The Main Street bridge was narrow and was regularly damaged by floods and ice. It crossed several tracks of the Lehigh Valley Railroad and the Reading Railroad on the south side as it led to Wyandotte Street. The Pacific Hotel stood between the southern portal to the covered bridge; the adjacent image shows the active freight and passenger railroad tracks travelers crossed to reach the bridge. Union Station was the passenger station of the Lehigh Valley and Reading Railroads with service to Buffalo, Harrisburg, New York City at Jersey City, New Jersey, and Philadelphia.

On the north side, the bridge crossed the Lehigh Canal and the tracks of the Central Railroad of New Jersey before continuing up Seminary Hill, named for the Moravian Church's Female Seminary, to the Main Street business district.

===Construction===
Community leaders found the covered bridge to be a barrier to commerce between "the Bethlehems". As a result of the consolidation of the two municipalities into a single city, sufficient resources became available to design and construct a new bridge connecting Fountain Hill and Seminary Hill.

By 1921, a commission was in place to design and oversee the construction of the new Lehigh River span. Commission members were the city's first mayor, Archibald Johnston (chairman), J.S. Krause (vice-chairman), G.H. Blakeley, O.L. Henninger (representing Lehigh County), A.A. Woodring (representing Northampton County), A. Geo. Shoffner (secretary), Dallett H. Wilson (counsel) and C.W. Hudson (engineer).

Construction on the Hill to Hill Bridge began on August 1, 1921, after many previous plans. As constructed, the bridge had nine approaches, eleven abutments, forty-eight piers, and fifty-eight spans. It was considered an engineering marvel of its time. By September 1924, the bridge was complete and opened by mayor James Yeakel and provided safe, grade-separated connections between the two halves of the city.

A 52-page brochure was distributed as a part of the public dedication in September 1924.

Pictorial narrative of design and construction of Bethlehem’s Hill-to-Hill Bridge

=== Modernization ===
The structure of the Hill to Hill Bridge was modified significantly during the years after World War II. The first significant change to traffic on the bridge came during the construction of the expressway portion of PA Route 378 north of the bridge, known locally as the Spur Route. Initially, the Second Avenue ramp on the north side was closed in 1967. In 1968, the expressway portion was opened.

Three other ramps were removed as part of safety, structural, and redevelopment efforts.

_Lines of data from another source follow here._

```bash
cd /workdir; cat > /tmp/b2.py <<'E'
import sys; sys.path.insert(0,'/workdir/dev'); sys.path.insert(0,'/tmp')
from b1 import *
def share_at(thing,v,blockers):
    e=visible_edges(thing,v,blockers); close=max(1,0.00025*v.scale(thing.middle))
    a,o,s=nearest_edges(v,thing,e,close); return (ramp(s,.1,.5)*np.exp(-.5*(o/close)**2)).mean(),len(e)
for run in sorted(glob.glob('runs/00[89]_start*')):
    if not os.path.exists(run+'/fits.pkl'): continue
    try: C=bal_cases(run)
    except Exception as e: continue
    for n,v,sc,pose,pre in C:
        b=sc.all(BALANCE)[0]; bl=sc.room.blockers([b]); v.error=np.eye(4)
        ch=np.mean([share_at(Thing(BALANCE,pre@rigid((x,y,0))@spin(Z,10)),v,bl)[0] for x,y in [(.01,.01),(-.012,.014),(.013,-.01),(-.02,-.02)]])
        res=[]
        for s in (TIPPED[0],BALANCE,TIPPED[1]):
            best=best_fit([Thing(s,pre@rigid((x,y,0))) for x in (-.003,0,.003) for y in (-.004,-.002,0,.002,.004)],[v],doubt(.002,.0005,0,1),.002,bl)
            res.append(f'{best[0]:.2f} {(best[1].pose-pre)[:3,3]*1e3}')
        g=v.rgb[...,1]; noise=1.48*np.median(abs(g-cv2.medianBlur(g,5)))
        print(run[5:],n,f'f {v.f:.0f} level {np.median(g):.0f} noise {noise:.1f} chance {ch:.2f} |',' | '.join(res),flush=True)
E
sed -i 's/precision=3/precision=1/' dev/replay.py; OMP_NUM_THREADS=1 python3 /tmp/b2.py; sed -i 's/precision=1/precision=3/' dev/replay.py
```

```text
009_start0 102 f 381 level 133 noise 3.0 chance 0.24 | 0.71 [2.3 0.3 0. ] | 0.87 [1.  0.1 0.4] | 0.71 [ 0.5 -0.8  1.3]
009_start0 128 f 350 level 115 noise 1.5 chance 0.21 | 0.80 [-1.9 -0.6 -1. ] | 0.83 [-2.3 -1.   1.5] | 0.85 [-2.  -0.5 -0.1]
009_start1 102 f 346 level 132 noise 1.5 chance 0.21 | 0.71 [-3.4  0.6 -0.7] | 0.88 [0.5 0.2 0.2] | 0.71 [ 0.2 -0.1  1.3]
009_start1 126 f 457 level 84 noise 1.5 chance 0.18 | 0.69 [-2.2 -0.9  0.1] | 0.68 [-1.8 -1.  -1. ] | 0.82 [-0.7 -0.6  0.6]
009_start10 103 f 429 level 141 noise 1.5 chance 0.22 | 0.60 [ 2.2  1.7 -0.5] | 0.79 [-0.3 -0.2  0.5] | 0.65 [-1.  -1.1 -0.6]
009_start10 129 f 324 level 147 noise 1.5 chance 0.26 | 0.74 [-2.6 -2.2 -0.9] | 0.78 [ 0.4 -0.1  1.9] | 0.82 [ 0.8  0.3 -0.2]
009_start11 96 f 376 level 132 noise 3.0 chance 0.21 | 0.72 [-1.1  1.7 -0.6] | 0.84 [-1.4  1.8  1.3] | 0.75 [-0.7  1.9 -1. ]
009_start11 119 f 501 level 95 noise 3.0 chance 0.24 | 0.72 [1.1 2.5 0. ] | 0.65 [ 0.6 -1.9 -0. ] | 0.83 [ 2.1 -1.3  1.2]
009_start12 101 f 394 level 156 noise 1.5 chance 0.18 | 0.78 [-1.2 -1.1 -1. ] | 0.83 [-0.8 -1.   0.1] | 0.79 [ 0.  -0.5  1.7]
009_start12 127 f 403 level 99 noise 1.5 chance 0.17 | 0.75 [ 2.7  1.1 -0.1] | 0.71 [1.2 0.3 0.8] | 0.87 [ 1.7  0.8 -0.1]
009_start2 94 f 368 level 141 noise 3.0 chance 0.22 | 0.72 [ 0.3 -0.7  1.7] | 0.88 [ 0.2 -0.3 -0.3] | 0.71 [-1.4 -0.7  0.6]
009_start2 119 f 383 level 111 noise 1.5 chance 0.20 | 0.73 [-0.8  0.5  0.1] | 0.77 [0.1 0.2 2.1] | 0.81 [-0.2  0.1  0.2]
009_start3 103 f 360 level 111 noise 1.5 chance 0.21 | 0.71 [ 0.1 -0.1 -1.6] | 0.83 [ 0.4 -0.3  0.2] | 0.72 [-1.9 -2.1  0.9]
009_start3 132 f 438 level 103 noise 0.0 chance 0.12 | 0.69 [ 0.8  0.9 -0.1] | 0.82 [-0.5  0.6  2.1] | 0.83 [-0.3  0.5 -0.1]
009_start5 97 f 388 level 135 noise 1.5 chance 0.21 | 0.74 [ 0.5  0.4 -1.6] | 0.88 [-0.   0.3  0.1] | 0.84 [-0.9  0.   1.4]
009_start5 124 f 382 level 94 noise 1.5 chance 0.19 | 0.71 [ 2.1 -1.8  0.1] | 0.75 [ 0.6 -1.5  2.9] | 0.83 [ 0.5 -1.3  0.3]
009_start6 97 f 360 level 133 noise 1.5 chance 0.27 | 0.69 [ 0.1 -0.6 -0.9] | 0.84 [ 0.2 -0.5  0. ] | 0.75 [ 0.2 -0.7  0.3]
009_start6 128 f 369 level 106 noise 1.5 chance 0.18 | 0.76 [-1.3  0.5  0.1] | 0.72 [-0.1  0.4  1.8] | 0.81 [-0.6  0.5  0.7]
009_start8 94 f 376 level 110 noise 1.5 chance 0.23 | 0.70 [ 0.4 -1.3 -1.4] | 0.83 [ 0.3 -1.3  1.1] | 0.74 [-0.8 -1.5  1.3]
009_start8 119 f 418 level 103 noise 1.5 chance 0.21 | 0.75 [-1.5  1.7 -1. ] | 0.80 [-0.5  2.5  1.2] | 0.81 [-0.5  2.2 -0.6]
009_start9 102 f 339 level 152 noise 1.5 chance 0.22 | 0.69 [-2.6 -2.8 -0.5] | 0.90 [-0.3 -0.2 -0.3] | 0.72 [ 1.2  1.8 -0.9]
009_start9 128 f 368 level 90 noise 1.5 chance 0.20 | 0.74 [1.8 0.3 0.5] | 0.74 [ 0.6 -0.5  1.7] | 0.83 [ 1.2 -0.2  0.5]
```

On the north side, the South Main Street ramp leading to Lehigh Street and the industrial area along Monocacy Creek was removed in 1965. The River Street ramp leading to Sand Island was removed in 1988. On the south side, the Second Street ramp was removed in 1989.

The bridge saw extensive repairs in 1990, and was painted in spring of 2009. The painting process had caused two of the four traffic lanes to be closed, and had resulted in major traffic congestion. The painting project was finished in time for the opening of the Sands Casino Resort Bethlehem, which was later renamed Wind Creek Bethlehem after its acquisition by Wind Creek Hospitality.

==Bridge structure==
The bridge is noted for its many ramps and branches. It was designed by Clarence W. Hudson and its structure makes use of "a combination of steel through truss and concrete closed spandrel deck arch spans" A unique characteristic of the bridge was the design of the two truss spans, needed to provide clearance over the railroads. Because the Second Street ramp intersected the bridge at the point of the southern truss span, the normal diagonal trusses could not be included. Engineer C.W. Hudson designed an alternative truss configuration, now known as the Hudson truss, which allowed an opening in the truss web between its vertical members. This bridge's spans are the only known examples of this truss configuration.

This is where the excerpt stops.